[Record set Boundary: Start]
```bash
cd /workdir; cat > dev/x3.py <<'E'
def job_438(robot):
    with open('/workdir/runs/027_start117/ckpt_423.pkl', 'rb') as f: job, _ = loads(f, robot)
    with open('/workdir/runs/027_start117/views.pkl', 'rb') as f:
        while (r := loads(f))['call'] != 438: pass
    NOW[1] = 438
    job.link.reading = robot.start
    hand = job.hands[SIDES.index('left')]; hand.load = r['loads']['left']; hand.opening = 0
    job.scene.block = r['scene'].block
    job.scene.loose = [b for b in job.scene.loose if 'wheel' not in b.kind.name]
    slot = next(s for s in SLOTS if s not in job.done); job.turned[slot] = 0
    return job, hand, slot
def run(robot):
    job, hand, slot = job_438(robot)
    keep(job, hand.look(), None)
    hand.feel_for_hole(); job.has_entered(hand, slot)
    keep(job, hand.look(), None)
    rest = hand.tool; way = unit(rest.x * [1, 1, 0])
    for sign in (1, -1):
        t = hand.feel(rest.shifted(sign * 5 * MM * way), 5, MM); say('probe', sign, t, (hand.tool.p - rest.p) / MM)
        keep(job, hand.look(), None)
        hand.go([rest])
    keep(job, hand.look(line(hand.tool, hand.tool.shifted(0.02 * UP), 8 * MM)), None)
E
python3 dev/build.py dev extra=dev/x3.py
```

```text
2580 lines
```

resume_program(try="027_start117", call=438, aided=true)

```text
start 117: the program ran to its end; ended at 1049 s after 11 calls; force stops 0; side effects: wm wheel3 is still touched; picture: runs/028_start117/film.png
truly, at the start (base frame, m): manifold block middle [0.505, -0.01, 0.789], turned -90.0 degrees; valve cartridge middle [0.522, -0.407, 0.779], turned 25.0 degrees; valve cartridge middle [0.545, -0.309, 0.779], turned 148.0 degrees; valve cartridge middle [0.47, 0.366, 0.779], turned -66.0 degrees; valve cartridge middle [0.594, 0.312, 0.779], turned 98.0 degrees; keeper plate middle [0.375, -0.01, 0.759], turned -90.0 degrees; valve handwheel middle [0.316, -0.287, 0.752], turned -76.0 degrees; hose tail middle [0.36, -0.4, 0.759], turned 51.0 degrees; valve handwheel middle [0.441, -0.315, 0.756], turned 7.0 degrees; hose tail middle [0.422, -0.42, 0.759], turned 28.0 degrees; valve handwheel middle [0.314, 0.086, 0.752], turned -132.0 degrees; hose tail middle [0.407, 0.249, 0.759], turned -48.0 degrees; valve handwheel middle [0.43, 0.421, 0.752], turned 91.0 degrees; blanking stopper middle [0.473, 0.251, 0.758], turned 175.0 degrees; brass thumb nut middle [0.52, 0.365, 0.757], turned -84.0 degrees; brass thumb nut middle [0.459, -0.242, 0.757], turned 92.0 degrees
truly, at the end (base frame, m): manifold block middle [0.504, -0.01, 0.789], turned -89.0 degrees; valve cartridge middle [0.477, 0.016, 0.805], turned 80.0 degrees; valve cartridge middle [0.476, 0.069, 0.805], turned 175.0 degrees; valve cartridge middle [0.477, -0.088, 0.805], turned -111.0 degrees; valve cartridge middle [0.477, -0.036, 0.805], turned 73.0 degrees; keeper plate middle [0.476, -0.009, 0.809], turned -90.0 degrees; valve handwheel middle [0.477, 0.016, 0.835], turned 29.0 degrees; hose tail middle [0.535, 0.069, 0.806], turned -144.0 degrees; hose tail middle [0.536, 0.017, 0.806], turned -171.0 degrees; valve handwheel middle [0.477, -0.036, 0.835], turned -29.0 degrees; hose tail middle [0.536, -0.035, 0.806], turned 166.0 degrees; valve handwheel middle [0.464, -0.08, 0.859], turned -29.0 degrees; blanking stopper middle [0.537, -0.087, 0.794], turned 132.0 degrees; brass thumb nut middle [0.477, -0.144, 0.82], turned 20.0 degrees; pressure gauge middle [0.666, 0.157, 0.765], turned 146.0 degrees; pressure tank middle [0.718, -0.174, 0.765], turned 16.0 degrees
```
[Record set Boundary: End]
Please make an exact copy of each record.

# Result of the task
```bash
cd /workdir; cat > dev/x3.py <<'E'
def job_438(robot):
    with open('/workdir/runs/027_start117/ckpt_423.pkl', 'rb') as f: job, _ = loads(f, robot)
    with open('/workdir/runs/027_start117/views.pkl', 'rb') as f:
        while (r := loads(f))['call'] != 438: pass
    NOW[1] = 438
    job.link.reading = robot.start
    hand = job.hands[SIDES.index('left')]; hand.load = r['loads']['left']; hand.opening = 0
    job.scene.block = r['scene'].block
    job.scene.loose = [b for b in job.scene.loose if 'wheel' not in b.kind.name]
    slot = next(s for s in SLOTS if s not in job.done); job.turned[slot] = 0
    return job, hand, slot
def run(robot):
    job, hand, slot = job_438(robot)
    keep(job, hand.look(), None)
    hand.feel_for_hole(); job.has_entered(hand, slot)
    keep(job, hand.look(), None)
    rest = hand.tool; way = unit(rest.x * [1, 1, 0])
    for sign in (1, -1):
        t = hand.feel(rest.shifted(sign * 5 * MM * way), 5, MM); say('probe', sign, t, (hand.tool.p - rest.p) / MM)
        keep(job, hand.look(), None)
        hand.go([rest])
    keep(job, hand.look(line(hand.tool, hand.tool.shifted(0.02 * UP), 8 * MM)), None)
E
python3 dev/build.py dev extra=dev/x3.py
```

```text
2580 lines
```

resume_program(try="027_start117", call=438, aided=true)

```text
start 117: the program ran to its end; ended at 1049 s after 11 calls; force stops 0; side effects: wm wheel3 is still touched; picture: runs/028_start117/film.png
truly, at the start (base frame, m): manifold block middle [0.505, -0.01, 0.789], turned -90.0 degrees; valve cartridge middle [0.522, -0.407, 0.779], turned 25.0 degrees; valve cartridge middle [0.545, -0.309, 0.779], turned 148.0 degrees; valve cartridge middle [0.47, 0.366, 0.779], turned -66.0 degrees; valve cartridge middle [0.594, 0.312, 0.779], turned 98.0 degrees; keeper plate middle [0.375, -0.01, 0.759], turned -90.0 degrees; valve handwheel middle [0.316, -0.287, 0.752], turned -76.0 degrees; hose tail middle [0.36, -0.4, 0.759], turned 51.0 degrees; valve handwheel middle [0.441, -0.315, 0.756], turned 7.0 degrees; hose tail middle [0.422, -0.42, 0.759], turned 28.0 degrees; valve handwheel middle [0.314, 0.086, 0.752], turned -132.0 degrees; hose tail middle [0.407, 0.249, 0.759], turned -48.0 degrees; valve handwheel middle [0.43, 0.421, 0.752], turned 91.0 degrees; blanking stopper middle [0.473, 0.251, 0.758], turned 175.0 degrees; brass thumb nut middle [0.52, 0.365, 0.757], turned -84.0 degrees; brass thumb nut middle [0.459, -0.242, 0.757], turned 92.0 degrees
truly, at the end (base frame, m): manifold block middle [0.504, -0.01, 0.789], turned -89.0 degrees; valve cartridge middle [0.477, 0.016, 0.805], turned 80.0 degrees; valve cartridge middle [0.476, 0.069, 0.805], turned 175.0 degrees; valve cartridge middle [0.477, -0.088, 0.805], turned -111.0 degrees; valve cartridge middle [0.477, -0.036, 0.805], turned 73.0 degrees; keeper plate middle [0.476, -0.009, 0.809], turned -90.0 degrees; valve handwheel middle [0.477, 0.016, 0.835], turned 29.0 degrees; hose tail middle [0.535, 0.069, 0.806], turned -144.0 degrees; hose tail middle [0.536, 0.017, 0.806], turned -171.0 degrees; valve handwheel middle [0.477, -0.036, 0.835], turned -29.0 degrees; hose tail middle [0.536, -0.035, 0.806], turned 166.0 degrees; valve handwheel middle [0.464, -0.08, 0.859], turned -29.0 degrees; blanking stopper middle [0.537, -0.087, 0.794], turned 132.0 degrees; brass thumb nut middle [0.477, -0.144, 0.82], turned 20.0 degrees; pressure gauge middle [0.666, 0.157, 0.765], turned 146.0 degrees; pressure tank middle [0.718, -0.174, 0.765], turned 16.0 degrees
```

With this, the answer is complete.